Em busca da pureza perdida do teatro

Hamilton – Pra começar, Antônio, acho muito linda aquela história que você conta de como foi alfabetizado lá em Minas…
Antônio Carlos da Costa –
Eu era um garoto pobre da roça e meu pai, muito imaginativo, ilustrava nossa vida, tocando violão e criando passatempos inusitados. No caso da alfabetização, ele usava cascas de melancia para ensinar as letras pra gente. Era uma brincadeira, mas com cinco ou seis anos eu já lia sentenças inteiras e também já arranhava algumas músicas no violão.

Hamilton – Em que parte de Minas estamos falando?
Antônio –
Sul de Minas, na cidade de Ilicínea, perto de Alfenas.

Hamilton – Então a arte já estava na sua vida desde pequeno?
Antônio –
Estava.

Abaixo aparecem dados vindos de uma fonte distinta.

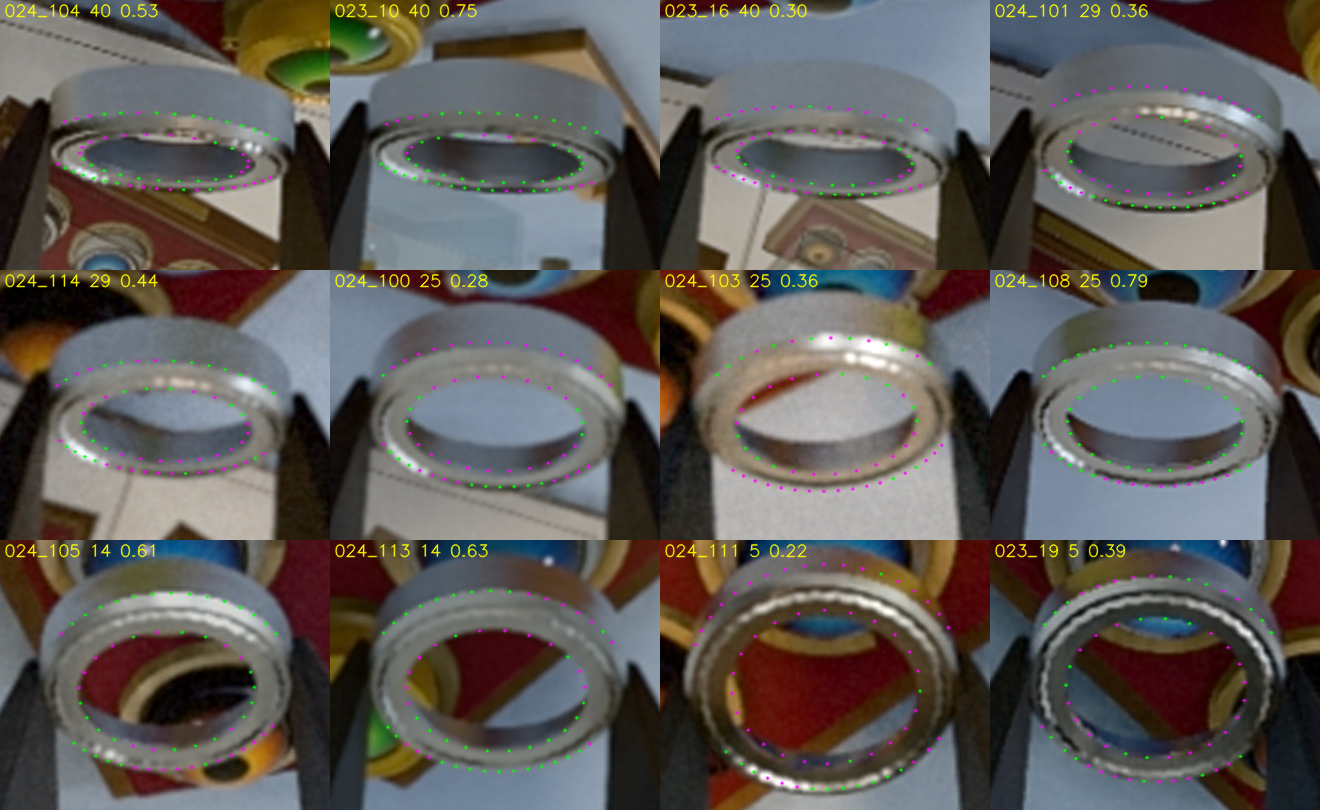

Eu olhava as pessoas, observava o jeito, e depois imitava. Meu forte era a abordagem cômica. Ouvia histórias e encenava, puxando pra paródia. Sabe, muita gente conta que teve problemas com a família para abraçar a carreira, mas eu não senti isso. Eles me incentivavam. Meu pai, sobretudo, era o maior entusiasta. Ele adorava ver minha inquietação e me deixou livre para eu experimentar de tudo. Daí talvez a minha versatilidade. Eu interpretava, eu tocava violão, eu gostava de desenhar, escrever, e também mexer com argila e fazer moldes de cerâmica. E olha, eu não fazia moldes tradicionais, não. Eu queria criar coisas inusitadas, sempre quis ser diferente.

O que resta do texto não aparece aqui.